Esse sentido de revolta íntima e de amor patriótico era muito mais do que gauchismo? Não, isso surgiu depois. Realmente, não havia preocupação de exaltação regional, mas sim fixação regional, vale dizer, nós somos assim, vestimos assim, cantamos deste modo, vivemos assim, falamos descansado porque temos herança. Agora, se vocês quiserem entender melhor nossas heranças, temos que nos restringir àquilo que nossos antepassados gaúchos nos passaram. Tanto é verdadeiro que aí começou a surgir o 35 – Centro de Tradições e o Lalau Miranda, em seguida.

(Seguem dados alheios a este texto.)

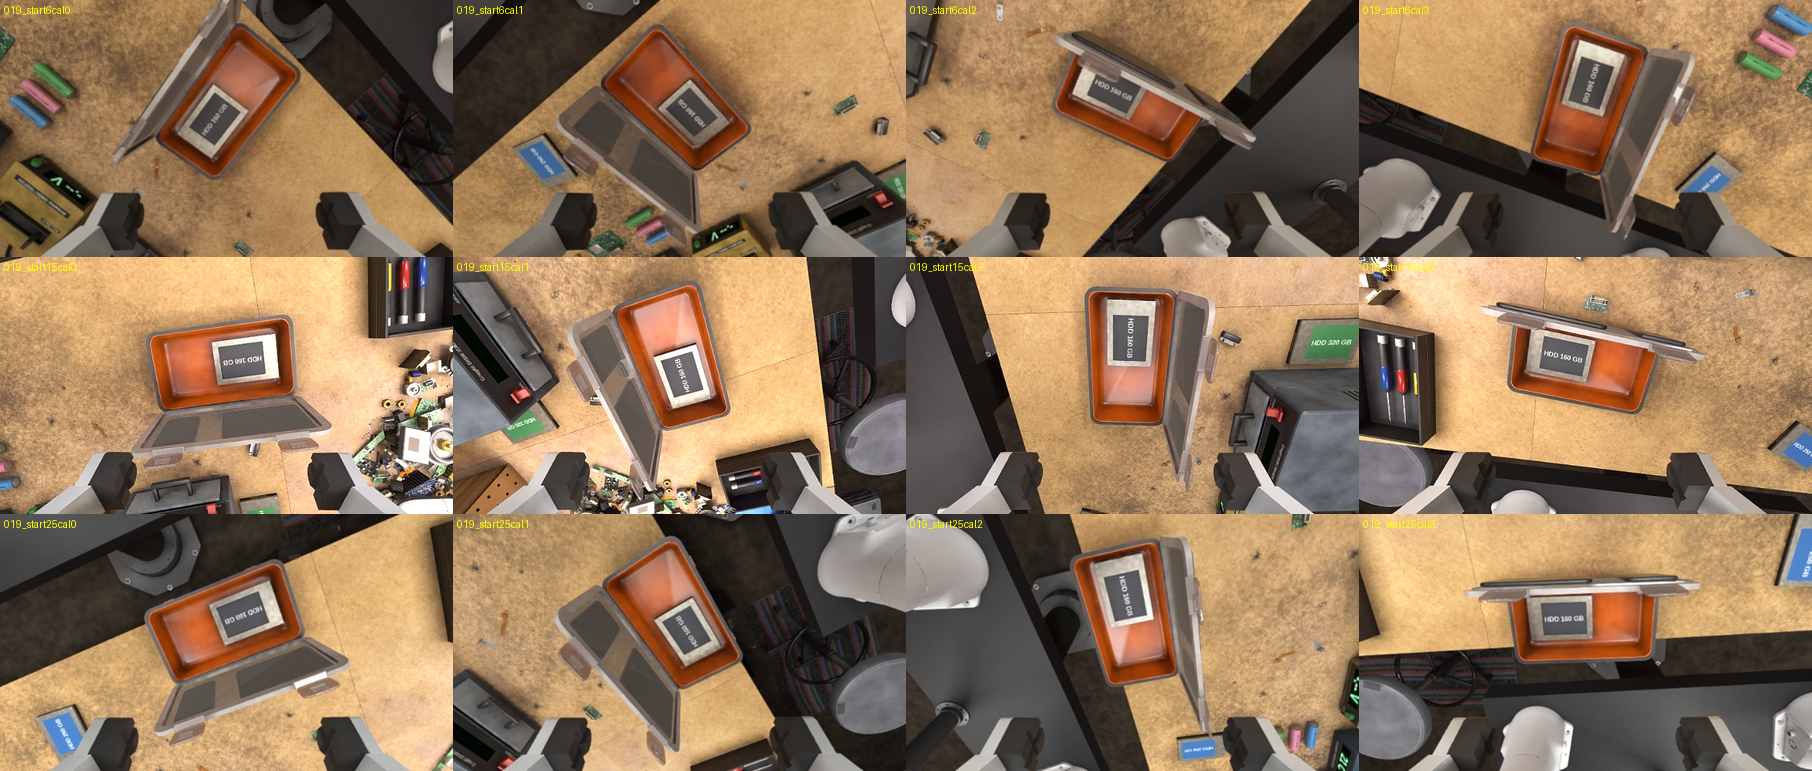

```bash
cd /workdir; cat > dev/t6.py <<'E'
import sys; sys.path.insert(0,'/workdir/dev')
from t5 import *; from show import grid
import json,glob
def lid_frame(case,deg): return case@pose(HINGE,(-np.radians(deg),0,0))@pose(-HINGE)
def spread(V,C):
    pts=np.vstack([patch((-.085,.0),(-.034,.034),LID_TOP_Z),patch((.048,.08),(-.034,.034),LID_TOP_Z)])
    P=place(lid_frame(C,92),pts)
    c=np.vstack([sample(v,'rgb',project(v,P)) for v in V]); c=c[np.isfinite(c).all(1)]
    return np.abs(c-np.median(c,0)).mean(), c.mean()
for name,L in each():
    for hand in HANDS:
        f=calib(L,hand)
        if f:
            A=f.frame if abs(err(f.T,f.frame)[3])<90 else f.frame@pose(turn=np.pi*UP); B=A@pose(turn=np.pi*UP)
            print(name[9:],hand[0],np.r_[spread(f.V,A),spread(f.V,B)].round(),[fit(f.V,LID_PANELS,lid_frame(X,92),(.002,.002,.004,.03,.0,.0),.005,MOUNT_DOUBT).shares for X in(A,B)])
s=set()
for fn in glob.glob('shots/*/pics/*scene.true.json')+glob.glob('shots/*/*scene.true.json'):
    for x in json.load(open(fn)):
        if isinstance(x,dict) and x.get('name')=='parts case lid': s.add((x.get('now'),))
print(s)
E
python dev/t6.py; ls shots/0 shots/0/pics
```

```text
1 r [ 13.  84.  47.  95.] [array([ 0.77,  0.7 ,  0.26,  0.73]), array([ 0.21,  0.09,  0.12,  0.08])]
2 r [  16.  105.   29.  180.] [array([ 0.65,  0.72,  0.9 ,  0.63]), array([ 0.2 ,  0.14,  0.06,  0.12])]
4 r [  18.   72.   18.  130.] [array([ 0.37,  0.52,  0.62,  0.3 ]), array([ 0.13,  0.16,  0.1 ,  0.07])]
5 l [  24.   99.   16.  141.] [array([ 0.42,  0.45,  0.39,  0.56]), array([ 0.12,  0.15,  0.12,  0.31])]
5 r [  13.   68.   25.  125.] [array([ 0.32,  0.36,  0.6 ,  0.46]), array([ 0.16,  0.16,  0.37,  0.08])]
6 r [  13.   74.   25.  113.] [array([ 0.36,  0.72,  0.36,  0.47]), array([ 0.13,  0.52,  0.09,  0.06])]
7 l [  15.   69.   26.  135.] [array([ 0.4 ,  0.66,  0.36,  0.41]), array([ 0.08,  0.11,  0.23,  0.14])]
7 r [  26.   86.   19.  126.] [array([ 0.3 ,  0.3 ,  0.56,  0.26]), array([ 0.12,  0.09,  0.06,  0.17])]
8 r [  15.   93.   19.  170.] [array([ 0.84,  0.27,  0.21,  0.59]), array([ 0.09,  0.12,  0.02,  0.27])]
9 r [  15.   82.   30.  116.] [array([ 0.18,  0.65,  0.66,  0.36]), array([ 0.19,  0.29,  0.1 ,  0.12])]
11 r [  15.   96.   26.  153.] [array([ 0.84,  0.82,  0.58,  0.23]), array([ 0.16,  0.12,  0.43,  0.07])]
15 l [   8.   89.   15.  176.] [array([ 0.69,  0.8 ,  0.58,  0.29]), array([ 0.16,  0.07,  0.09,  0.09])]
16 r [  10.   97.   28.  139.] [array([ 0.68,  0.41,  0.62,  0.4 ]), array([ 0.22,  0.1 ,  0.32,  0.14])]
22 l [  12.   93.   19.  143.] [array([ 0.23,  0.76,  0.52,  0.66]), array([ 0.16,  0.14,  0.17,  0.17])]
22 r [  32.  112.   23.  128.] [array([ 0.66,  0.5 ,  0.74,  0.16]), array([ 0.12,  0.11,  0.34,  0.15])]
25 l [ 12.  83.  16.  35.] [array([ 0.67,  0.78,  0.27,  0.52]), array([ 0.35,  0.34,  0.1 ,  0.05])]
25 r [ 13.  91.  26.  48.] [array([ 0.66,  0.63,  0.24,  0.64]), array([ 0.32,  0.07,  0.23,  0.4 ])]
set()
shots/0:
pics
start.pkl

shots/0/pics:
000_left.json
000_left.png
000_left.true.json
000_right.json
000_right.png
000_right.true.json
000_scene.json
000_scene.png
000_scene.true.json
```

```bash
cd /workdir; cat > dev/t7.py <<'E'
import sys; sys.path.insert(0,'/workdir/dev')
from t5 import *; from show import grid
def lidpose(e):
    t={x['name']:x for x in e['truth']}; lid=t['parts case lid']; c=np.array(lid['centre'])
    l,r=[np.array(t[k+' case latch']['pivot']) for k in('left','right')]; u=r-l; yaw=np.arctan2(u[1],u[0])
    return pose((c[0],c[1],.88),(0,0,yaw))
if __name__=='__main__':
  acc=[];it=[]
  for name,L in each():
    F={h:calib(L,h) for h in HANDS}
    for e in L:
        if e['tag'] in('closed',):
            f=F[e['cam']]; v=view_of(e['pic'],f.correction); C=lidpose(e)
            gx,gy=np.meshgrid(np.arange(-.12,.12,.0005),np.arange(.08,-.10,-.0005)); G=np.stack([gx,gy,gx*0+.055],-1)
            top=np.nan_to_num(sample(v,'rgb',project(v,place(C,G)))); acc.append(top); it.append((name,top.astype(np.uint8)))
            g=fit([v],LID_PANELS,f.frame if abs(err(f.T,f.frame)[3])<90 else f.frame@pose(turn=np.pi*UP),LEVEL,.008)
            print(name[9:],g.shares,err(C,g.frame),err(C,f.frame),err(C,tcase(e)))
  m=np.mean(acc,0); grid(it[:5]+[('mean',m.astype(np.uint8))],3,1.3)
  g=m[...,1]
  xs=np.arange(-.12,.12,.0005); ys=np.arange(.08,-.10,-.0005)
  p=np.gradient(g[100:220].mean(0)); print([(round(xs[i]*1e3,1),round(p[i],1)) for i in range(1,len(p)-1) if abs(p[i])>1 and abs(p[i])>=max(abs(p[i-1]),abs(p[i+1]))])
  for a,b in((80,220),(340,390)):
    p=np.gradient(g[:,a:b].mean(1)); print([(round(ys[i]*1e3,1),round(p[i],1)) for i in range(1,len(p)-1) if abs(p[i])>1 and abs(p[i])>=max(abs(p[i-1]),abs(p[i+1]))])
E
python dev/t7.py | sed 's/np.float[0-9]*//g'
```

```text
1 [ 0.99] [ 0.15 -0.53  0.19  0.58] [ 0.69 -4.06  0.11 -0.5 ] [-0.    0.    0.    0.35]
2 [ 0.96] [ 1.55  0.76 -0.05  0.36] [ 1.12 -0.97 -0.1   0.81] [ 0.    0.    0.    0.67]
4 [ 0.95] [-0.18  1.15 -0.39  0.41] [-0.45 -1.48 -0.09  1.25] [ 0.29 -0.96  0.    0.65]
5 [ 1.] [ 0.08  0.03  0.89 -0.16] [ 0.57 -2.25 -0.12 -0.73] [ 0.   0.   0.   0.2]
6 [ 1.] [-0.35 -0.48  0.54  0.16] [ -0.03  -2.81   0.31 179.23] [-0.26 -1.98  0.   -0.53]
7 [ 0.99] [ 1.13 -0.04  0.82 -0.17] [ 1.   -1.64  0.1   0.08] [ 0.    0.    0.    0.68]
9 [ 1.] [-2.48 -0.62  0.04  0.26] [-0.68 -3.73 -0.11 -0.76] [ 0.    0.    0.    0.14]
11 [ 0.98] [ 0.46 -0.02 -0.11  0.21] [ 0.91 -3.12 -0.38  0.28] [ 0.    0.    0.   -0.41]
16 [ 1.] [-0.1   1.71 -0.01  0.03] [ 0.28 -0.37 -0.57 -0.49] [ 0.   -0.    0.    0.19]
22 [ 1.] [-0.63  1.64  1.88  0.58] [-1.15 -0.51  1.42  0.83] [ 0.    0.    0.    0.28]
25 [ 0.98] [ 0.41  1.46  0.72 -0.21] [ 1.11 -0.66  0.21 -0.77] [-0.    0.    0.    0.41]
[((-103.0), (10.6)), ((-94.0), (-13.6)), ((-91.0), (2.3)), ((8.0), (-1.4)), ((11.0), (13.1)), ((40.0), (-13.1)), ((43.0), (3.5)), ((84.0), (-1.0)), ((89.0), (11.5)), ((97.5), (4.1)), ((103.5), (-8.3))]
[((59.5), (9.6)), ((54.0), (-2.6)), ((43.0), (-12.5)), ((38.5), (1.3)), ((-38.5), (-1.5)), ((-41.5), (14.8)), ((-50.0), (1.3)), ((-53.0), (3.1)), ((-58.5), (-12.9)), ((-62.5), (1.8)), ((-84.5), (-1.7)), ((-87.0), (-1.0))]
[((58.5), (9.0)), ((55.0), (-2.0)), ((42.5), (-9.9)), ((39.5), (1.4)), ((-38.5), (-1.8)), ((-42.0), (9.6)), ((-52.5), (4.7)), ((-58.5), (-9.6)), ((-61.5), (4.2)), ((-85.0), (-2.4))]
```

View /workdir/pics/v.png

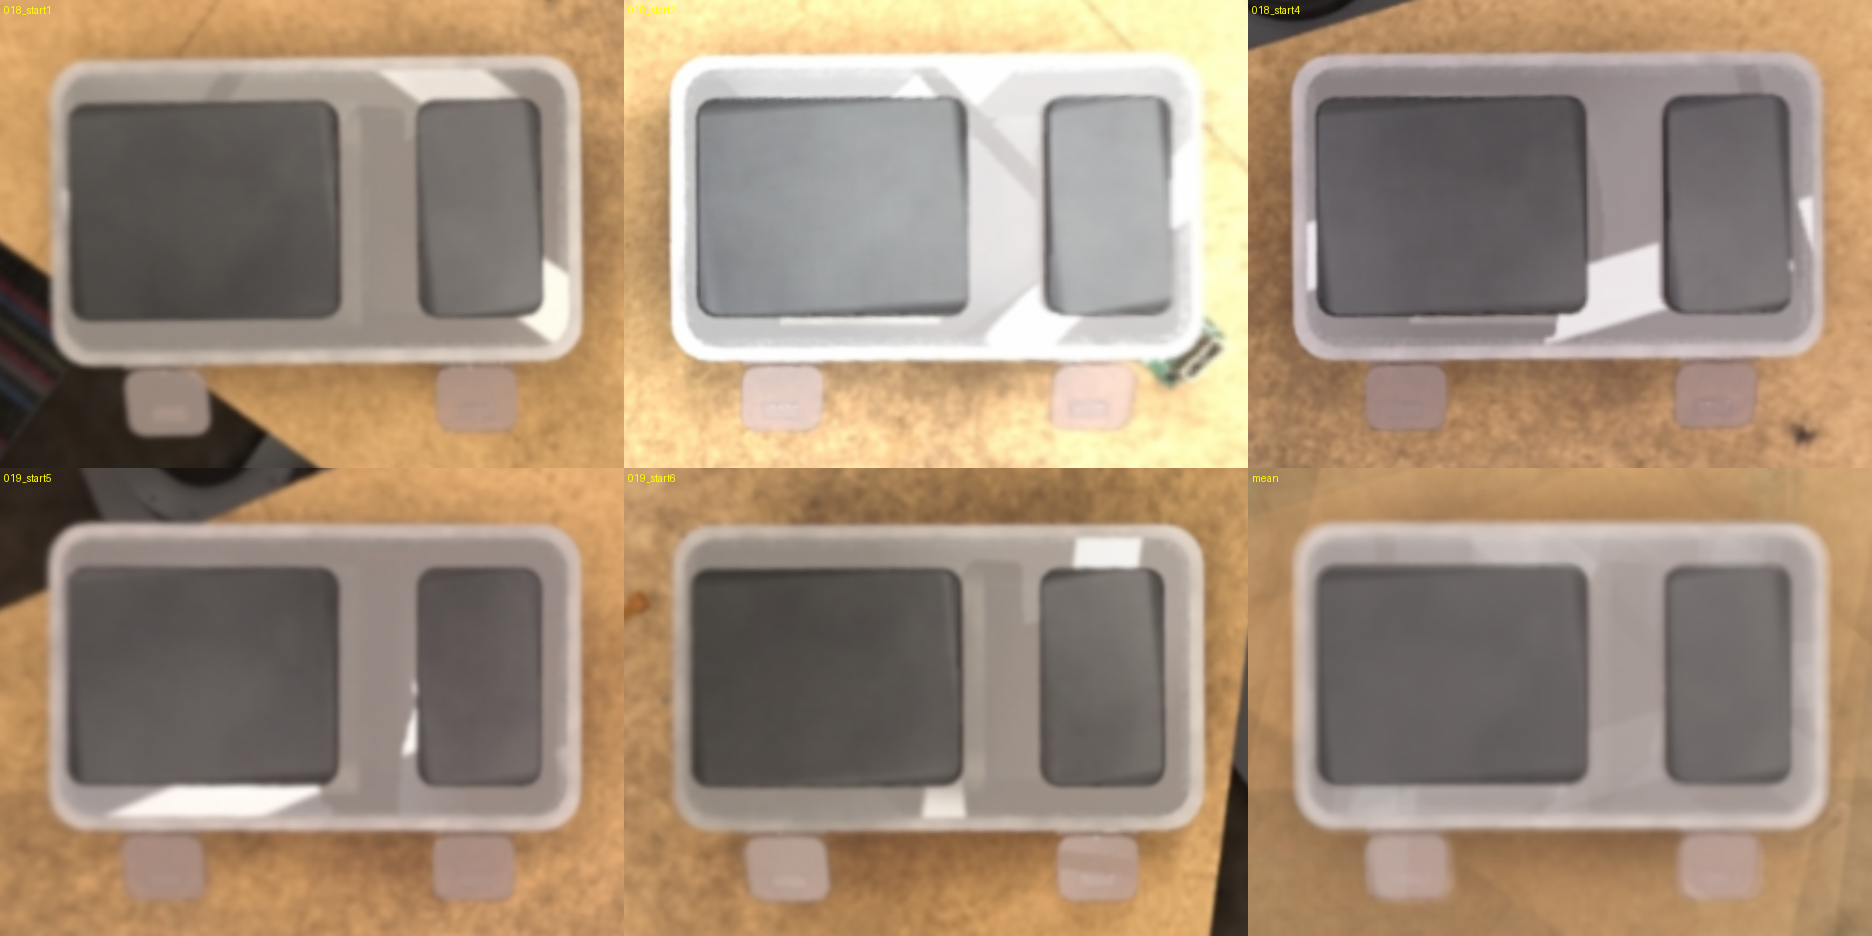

Quando fomos registrar a sigla CTG não houve a possibilidade, pois não existia isso. Nem patrão, sota-capataz, invernada, nada disso fazia parte da sociedade civil da época. Hoje não. Você vai numa solenidade cívica ou de importância e dizem: Aqui está o patrão, o coordenador da região. Quer dizer, nós já trouxemos uma contribuição à cultura linguística e representativa da sociedade brasileira.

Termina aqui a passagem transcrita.